6 Amazing Girls Who Will Inspire You
We’d like to introduce you to six inspiring girls (some now grown into amazing women) who have endured adversity and whose stories will challenge you to live your best life.
09 Oct, 2018
Grace was born with missing limbs, but she lives without limits!
“When I was born, my family and relatives thought I was a curse. They tried to convince my mother to stop breastfeeding me so that I would die of hunger,” she says.
Grace’s relatives demanded she be killed as a baby, but her parents refused: they considered her a gift from God. After her father was killed working as a security guard, Grace’s mother fled to Uganda, where Grace became part of Compassion’s Child Sponsorship Program.
Today, Grace is a confident and joyful young woman of God, despite her difficult childhood.
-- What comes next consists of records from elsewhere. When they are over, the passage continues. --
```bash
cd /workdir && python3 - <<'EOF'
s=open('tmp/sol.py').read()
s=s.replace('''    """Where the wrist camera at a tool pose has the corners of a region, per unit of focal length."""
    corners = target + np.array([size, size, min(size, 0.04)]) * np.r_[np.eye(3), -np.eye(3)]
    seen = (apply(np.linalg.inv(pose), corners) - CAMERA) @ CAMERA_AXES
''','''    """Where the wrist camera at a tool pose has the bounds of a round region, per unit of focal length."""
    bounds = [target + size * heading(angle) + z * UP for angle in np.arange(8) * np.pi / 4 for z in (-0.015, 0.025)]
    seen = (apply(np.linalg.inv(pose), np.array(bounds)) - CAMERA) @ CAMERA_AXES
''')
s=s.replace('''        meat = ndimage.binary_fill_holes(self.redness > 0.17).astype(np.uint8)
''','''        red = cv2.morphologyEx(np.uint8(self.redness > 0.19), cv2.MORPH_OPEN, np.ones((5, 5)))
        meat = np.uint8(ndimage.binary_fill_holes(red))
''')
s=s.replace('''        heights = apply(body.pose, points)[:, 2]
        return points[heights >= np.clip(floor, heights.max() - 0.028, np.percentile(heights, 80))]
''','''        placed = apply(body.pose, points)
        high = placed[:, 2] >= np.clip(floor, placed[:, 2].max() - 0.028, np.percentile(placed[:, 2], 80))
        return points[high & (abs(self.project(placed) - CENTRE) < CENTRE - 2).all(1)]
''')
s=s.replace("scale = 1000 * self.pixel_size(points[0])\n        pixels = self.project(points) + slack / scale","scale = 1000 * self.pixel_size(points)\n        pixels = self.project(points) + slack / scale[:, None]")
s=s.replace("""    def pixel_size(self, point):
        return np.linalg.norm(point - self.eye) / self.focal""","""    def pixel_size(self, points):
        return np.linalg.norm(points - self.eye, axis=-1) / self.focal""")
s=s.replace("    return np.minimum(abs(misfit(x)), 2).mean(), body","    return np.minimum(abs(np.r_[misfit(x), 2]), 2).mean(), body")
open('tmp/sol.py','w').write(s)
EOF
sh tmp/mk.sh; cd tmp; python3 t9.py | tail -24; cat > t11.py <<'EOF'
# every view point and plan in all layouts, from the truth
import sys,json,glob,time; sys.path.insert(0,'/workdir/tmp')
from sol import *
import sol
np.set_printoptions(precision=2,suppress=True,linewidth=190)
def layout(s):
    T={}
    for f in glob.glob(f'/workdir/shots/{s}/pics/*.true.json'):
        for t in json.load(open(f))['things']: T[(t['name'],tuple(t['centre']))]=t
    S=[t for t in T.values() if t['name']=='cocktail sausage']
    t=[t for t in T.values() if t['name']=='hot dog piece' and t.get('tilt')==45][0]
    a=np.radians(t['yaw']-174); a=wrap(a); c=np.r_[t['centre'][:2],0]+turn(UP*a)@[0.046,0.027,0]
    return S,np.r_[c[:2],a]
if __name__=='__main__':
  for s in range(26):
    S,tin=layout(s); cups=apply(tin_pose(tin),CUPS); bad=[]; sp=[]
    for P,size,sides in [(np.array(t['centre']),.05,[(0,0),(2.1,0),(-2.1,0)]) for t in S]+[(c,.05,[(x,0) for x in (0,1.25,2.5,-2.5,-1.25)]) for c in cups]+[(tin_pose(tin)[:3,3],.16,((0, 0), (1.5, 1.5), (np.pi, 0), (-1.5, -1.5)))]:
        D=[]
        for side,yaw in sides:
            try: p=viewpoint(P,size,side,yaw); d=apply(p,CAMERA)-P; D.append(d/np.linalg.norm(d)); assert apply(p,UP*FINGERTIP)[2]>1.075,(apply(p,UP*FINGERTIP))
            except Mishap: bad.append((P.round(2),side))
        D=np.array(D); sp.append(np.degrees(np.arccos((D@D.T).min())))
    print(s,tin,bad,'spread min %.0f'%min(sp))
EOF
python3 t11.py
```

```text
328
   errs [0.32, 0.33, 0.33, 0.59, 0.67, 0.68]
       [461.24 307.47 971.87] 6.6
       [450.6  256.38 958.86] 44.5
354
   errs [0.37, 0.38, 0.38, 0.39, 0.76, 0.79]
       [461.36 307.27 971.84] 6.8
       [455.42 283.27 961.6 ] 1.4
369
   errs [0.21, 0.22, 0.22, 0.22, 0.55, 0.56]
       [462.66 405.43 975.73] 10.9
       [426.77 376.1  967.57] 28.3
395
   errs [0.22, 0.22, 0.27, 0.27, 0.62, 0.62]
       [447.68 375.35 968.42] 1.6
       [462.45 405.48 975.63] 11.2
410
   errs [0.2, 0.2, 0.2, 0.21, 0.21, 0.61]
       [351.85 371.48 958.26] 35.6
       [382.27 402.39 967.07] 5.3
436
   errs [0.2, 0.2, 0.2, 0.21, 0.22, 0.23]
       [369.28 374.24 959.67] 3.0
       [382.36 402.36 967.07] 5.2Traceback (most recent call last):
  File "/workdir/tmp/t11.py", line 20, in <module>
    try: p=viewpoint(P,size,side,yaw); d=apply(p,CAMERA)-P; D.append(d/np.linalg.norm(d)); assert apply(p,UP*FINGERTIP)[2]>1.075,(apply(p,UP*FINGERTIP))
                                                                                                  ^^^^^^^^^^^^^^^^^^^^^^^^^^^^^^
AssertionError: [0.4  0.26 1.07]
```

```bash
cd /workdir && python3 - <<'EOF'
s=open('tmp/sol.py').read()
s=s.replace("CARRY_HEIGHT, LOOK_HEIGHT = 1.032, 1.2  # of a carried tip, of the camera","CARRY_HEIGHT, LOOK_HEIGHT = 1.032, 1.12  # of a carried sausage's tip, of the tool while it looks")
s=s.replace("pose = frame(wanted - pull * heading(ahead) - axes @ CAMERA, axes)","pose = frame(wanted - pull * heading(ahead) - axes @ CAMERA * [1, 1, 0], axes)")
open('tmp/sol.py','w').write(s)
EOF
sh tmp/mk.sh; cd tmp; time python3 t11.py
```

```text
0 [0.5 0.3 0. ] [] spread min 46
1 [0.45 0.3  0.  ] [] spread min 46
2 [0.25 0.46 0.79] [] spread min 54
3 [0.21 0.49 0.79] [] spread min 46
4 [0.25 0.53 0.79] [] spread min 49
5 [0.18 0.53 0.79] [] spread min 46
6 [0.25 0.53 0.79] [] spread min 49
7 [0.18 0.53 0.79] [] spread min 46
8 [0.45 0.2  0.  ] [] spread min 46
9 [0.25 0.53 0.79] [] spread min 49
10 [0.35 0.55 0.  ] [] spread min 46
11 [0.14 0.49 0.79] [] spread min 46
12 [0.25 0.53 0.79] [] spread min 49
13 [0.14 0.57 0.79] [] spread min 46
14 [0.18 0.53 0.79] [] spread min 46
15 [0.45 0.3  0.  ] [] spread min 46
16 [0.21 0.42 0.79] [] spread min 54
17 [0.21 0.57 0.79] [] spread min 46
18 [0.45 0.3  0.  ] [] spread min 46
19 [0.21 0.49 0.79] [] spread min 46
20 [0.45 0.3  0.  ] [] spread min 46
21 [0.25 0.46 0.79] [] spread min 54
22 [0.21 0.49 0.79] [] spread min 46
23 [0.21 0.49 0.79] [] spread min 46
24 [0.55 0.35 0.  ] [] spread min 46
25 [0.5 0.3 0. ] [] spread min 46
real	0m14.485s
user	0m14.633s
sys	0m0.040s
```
“I have three things I want to tell people. One: You are not a mistake. You were created by God and you have a purpose. Two: That purpose has a significant place on this earth. You have a contribution to make. Three: Regardless of how others see you, your worth and value comes from God.
“I think people believe that those of us with disabilities are useless and can’t do much in the earth. To them we’re not useful or productive. But I’ve never thought like that. Whatever normal people do with limbs, I can do them too. For instance, I cook, I am able to mop our house, I’m able to wash and so I’m not limited. I have a goal of being a journalist one day and doing radio presentation. I believe I can do anything!”
This year, Ratna almost became part of the 22 per cent of girls in Bangladesh who are married by age 15—until she bravely spoke up for herself.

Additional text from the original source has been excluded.